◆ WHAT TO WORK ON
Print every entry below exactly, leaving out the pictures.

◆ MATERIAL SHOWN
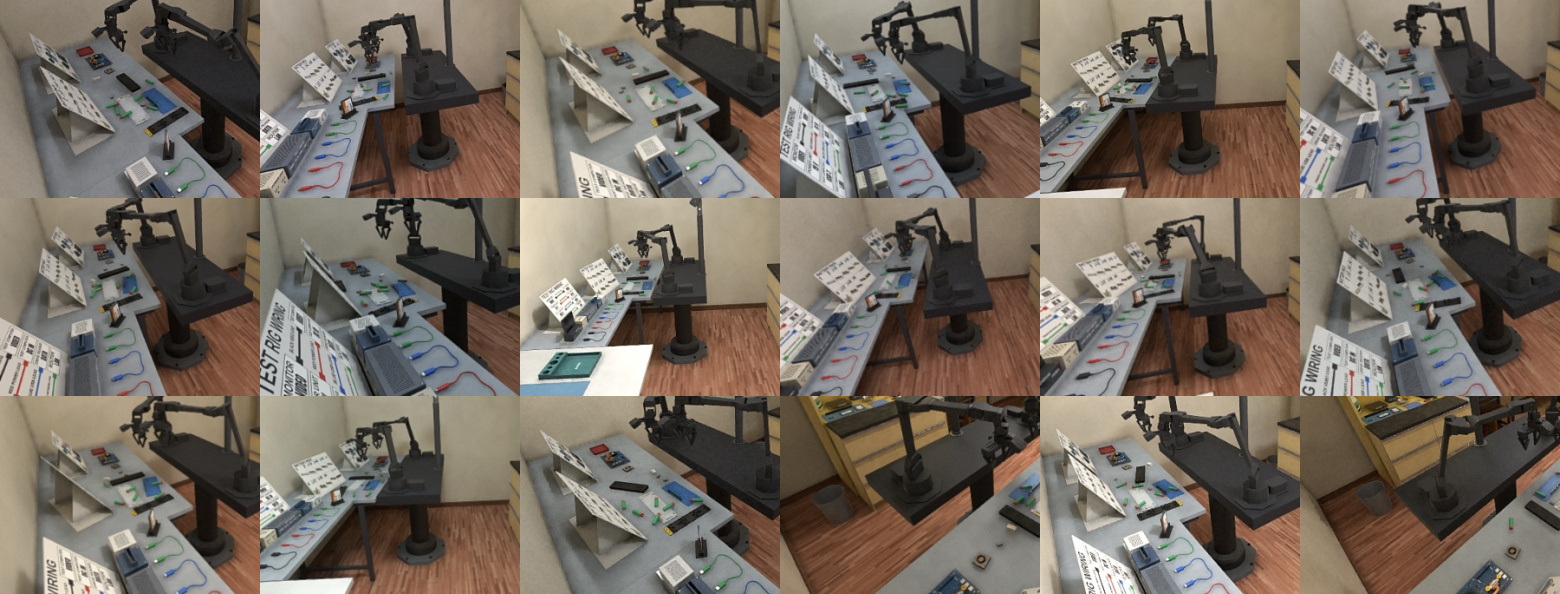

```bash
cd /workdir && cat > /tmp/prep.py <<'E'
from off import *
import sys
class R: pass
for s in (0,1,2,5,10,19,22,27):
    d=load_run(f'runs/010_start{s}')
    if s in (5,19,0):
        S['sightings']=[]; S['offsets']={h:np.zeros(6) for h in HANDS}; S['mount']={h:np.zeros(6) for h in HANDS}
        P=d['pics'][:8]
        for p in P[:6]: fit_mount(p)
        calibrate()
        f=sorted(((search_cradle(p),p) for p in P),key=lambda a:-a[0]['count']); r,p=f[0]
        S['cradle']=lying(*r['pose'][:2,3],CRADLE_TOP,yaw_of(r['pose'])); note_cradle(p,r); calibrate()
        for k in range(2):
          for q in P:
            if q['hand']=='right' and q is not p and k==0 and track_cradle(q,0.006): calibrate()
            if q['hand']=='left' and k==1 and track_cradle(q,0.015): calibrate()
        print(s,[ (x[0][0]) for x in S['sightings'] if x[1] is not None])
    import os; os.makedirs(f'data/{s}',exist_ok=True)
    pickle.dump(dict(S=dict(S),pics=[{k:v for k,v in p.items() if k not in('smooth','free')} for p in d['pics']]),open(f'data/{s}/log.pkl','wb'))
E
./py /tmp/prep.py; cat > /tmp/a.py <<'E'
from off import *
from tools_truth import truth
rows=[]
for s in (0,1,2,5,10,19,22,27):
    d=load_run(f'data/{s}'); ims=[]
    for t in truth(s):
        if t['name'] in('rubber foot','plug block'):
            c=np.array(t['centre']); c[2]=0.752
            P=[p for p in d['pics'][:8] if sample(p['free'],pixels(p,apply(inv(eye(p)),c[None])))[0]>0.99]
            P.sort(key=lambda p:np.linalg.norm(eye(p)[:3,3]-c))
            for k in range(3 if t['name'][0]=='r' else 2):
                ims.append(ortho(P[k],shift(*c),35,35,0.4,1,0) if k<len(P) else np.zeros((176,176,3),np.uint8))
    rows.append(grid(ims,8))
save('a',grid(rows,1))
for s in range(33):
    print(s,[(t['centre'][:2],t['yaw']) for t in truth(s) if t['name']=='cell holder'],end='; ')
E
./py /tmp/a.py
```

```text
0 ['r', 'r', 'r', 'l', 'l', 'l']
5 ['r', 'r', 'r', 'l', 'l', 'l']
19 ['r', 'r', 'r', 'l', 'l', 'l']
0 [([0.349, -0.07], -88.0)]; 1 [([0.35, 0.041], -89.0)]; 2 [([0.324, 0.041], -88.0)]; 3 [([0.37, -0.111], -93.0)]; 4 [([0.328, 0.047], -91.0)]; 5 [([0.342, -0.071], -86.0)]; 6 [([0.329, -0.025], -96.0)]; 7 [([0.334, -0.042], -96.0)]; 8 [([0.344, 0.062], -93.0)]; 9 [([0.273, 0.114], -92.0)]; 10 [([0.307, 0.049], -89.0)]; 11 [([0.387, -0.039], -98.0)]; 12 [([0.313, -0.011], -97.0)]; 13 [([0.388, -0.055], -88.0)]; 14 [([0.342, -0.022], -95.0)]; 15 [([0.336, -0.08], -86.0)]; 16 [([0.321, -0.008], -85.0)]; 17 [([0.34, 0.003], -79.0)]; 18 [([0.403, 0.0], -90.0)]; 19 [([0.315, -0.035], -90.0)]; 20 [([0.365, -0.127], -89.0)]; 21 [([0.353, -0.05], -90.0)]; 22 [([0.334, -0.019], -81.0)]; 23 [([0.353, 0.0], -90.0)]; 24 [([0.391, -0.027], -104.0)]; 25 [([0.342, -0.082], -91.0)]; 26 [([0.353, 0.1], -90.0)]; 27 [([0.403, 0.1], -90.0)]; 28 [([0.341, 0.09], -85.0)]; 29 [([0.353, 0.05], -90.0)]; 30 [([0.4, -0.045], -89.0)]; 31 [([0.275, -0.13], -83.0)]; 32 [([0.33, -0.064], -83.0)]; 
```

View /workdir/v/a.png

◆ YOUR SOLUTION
```bash
cd /workdir && cat > /tmp/prep.py <<'E'
from off import *
import sys
class R: pass
for s in (0,1,2,5,10,19,22,27):
    d=load_run(f'runs/010_start{s}')
    if s in (5,19,0):
        S['sightings']=[]; S['offsets']={h:np.zeros(6) for h in HANDS}; S['mount']={h:np.zeros(6) for h in HANDS}
        P=d['pics'][:8]
        for p in P[:6]: fit_mount(p)
        calibrate()
        f=sorted(((search_cradle(p),p) for p in P),key=lambda a:-a[0]['count']); r,p=f[0]
        S['cradle']=lying(*r['pose'][:2,3],CRADLE_TOP,yaw_of(r['pose'])); note_cradle(p,r); calibrate()
        for k in range(2):
          for q in P:
            if q['hand']=='right' and q is not p and k==0 and track_cradle(q,0.006): calibrate()
            if q['hand']=='left' and k==1 and track_cradle(q,0.015): calibrate()
        print(s,[ (x[0][0]) for x in S['sightings'] if x[1] is not None])
    import os; os.makedirs(f'data/{s}',exist_ok=True)
    pickle.dump(dict(S=dict(S),pics=[{k:v for k,v in p.items() if k not in('smooth','free')} for p in d['pics']]),open(f'data/{s}/log.pkl','wb'))
E
./py /tmp/prep.py; cat > /tmp/a.py <<'E'
from off import *
from tools_truth import truth
rows=[]
for s in (0,1,2,5,10,19,22,27):
    d=load_run(f'data/{s}'); ims=[]
    for t in truth(s):
        if t['name'] in('rubber foot','plug block'):
            c=np.array(t['centre']); c[2]=0.752
            P=[p for p in d['pics'][:8] if sample(p['free'],pixels(p,apply(inv(eye(p)),c[None])))[0]>0.99]
            P.sort(key=lambda p:np.linalg.norm(eye(p)[:3,3]-c))
            for k in range(3 if t['name'][0]=='r' else 2):
                ims.append(ortho(P[k],shift(*c),35,35,0.4,1,0) if k<len(P) else np.zeros((176,176,3),np.uint8))
    rows.append(grid(ims,8))
save('a',grid(rows,1))
for s in range(33):
    print(s,[(t['centre'][:2],t['yaw']) for t in truth(s) if t['name']=='cell holder'],end='; ')
E
./py /tmp/a.py
```

```text
0 ['r', 'r', 'r', 'l', 'l', 'l']
5 ['r', 'r', 'r', 'l', 'l', 'l']
19 ['r', 'r', 'r', 'l', 'l', 'l']
0 [([0.349, -0.07], -88.0)]; 1 [([0.35, 0.041], -89.0)]; 2 [([0.324, 0.041], -88.0)]; 3 [([0.37, -0.111], -93.0)]; 4 [([0.328, 0.047], -91.0)]; 5 [([0.342, -0.071], -86.0)]; 6 [([0.329, -0.025], -96.0)]; 7 [([0.334, -0.042], -96.0)]; 8 [([0.344, 0.062], -93.0)]; 9 [([0.273, 0.114], -92.0)]; 10 [([0.307, 0.049], -89.0)]; 11 [([0.387, -0.039], -98.0)]; 12 [([0.313, -0.011], -97.0)]; 13 [([0.388, -0.055], -88.0)]; 14 [([0.342, -0.022], -95.0)]; 15 [([0.336, -0.08], -86.0)]; 16 [([0.321, -0.008], -85.0)]; 17 [([0.34, 0.003], -79.0)]; 18 [([0.403, 0.0], -90.0)]; 19 [([0.315, -0.035], -90.0)]; 20 [([0.365, -0.127], -89.0)]; 21 [([0.353, -0.05], -90.0)]; 22 [([0.334, -0.019], -81.0)]; 23 [([0.353, 0.0], -90.0)]; 24 [([0.391, -0.027], -104.0)]; 25 [([0.342, -0.082], -91.0)]; 26 [([0.353, 0.1], -90.0)]; 27 [([0.403, 0.1], -90.0)]; 28 [([0.341, 0.09], -85.0)]; 29 [([0.353, 0.05], -90.0)]; 30 [([0.4, -0.045], -89.0)]; 31 [([0.275, -0.13], -83.0)]; 32 [([0.33, -0.064], -83.0)]; 
```

View /workdir/v/a.png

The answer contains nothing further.